Kuo Spencer C H, Kuo Pao-Jen, Hsu Shiun-Yuan, Rau Cheng-Shyuan, Chen Yi-Chun, Hsieh Hsiao-Yun, Hsieh Ching-Hua
Department of Trauma Surgery, Kaohsiung Chang Gung Memorial Hospital and Chang Gung University College of Medicine, Kaohsiung, Taiwan Department of Surgery, Kaohsiung Chang Gung Memorial Hospital and Chang Gung University College of Medicine, Kaohsiung, Taiwan.
Department of Plastic and Reconstructive Surgery, Kaohsiung Chang Gung Memorial Hospital and Chang Gung University College of Medicine, Kaohsiung, Taiwan.
BMJ Open. 2016 Jun 21;6(6):e011072. doi: 10.1136/bmjopen-2016-011072.
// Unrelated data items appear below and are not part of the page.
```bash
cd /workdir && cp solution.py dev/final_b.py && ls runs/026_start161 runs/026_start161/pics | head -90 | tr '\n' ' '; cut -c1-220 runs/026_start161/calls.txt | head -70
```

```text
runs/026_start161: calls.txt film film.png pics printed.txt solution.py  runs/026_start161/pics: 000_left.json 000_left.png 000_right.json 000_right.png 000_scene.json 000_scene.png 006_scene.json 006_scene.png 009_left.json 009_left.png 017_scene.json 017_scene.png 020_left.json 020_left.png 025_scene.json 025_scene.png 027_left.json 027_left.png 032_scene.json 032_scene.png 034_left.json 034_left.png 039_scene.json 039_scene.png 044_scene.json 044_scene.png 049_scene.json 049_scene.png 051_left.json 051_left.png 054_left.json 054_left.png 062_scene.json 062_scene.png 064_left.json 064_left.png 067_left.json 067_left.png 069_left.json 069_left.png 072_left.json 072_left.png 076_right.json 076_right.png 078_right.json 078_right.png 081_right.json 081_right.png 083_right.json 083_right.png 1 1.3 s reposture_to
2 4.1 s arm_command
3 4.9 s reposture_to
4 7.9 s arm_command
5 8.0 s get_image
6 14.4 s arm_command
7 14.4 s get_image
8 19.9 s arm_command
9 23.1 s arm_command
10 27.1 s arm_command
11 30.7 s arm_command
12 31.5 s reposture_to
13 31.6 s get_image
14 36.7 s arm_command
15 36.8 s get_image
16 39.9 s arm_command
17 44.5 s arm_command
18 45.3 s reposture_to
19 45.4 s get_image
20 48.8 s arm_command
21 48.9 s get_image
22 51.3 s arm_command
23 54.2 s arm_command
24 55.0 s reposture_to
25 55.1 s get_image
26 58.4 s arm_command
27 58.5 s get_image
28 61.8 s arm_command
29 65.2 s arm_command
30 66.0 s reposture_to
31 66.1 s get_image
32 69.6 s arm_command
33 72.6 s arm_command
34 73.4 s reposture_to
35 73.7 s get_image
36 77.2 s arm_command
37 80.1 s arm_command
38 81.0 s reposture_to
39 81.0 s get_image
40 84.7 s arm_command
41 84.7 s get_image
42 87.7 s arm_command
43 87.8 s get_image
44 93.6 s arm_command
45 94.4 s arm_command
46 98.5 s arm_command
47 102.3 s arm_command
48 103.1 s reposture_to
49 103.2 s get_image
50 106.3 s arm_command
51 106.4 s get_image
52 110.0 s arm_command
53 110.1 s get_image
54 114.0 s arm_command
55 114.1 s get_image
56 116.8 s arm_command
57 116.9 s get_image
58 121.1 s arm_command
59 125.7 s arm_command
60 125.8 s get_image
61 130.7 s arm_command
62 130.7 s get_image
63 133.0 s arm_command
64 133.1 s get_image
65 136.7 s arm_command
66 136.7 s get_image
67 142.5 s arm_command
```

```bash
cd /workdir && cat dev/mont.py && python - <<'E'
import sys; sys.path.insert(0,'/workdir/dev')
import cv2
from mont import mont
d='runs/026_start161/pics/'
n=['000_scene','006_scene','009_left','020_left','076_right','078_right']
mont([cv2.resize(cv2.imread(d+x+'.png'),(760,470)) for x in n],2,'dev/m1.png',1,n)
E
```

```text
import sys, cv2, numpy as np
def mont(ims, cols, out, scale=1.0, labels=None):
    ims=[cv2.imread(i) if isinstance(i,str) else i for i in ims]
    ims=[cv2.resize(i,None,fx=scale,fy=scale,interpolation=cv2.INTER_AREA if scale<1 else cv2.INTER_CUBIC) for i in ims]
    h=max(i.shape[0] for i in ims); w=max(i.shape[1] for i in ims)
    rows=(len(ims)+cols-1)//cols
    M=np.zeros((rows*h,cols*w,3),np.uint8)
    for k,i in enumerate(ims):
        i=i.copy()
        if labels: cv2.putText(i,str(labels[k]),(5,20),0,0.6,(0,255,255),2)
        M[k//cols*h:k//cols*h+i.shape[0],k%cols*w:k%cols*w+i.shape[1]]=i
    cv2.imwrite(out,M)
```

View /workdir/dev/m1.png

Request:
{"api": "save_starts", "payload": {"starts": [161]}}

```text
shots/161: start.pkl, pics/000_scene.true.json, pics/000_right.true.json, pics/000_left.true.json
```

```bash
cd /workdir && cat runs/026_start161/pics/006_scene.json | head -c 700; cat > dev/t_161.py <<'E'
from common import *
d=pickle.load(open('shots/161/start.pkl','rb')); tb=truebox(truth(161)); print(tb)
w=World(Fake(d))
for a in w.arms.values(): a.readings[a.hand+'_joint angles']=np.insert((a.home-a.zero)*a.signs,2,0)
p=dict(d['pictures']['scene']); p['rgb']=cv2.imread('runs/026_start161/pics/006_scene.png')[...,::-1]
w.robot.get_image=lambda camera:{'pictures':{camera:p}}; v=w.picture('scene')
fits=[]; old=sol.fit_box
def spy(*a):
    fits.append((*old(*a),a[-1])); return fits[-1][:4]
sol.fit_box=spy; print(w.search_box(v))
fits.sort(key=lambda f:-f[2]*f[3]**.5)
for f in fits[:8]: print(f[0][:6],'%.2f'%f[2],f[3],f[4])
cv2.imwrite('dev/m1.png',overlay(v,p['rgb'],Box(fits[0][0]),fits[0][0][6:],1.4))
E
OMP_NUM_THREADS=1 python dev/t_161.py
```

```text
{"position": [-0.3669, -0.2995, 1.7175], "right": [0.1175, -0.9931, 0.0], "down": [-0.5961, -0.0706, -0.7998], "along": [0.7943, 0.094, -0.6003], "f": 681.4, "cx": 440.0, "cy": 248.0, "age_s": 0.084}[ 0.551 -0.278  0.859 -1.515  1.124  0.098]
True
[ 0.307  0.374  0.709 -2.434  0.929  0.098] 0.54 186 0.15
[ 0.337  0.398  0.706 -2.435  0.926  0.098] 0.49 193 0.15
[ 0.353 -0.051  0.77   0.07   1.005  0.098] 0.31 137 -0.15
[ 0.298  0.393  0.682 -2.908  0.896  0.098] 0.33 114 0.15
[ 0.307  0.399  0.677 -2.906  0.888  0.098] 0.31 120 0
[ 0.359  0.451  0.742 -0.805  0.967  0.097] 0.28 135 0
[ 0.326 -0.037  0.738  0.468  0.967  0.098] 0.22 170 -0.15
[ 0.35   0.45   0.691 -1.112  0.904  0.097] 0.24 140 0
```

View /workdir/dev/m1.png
The presentation of decrease blood pressure with tachycardia is usually an indicator of significant blood loss. In this study, we used the reverse shock index (RSI), a ratio of systolic blood pressure (SBP) to heart rate (HR), to evaluate the haemodynamic status of trauma patients. As an SBP lower than the HR (RSI<1) may indicate haemodynamic instability, the objective of this study was to assess whether RSI<1 can help to identify high-risk patients with potential shock and poor outcome, even though these patients do not yet meet the criteria for multidisciplinary trauma team activation (TTA).
Cross-sectional study.
Taiwan.
We retrospectively reviewed the data of 20 106 patients obtained from the trauma registry system of a level I trauma centre for trauma admissions from January 2009 through December 2014. Patients for whom a trauma team was not activated (regular patients) and who had RSI<1 were compared with regular patients with RSI≥1. The ORs of the associated conditions and injuries were calculated with 95% CIs.
In-hospital mortality.
Among regular patients with RSI<1, significantly more patients had an Injury Severity Score (ISS) ≥25 (OR 2.4, 95% CI 1.58 to 3.62; p<0.001) and the mortality rate was also higher (2.1% vs 0.5%; OR 3.9, 95% CI 2.10 to 7.08; p<0.001) than in regular patients with RSI≥1. The intensive care unit length of stay was longer in regular patients with RSI<1 than in regular patients with RSI≥1.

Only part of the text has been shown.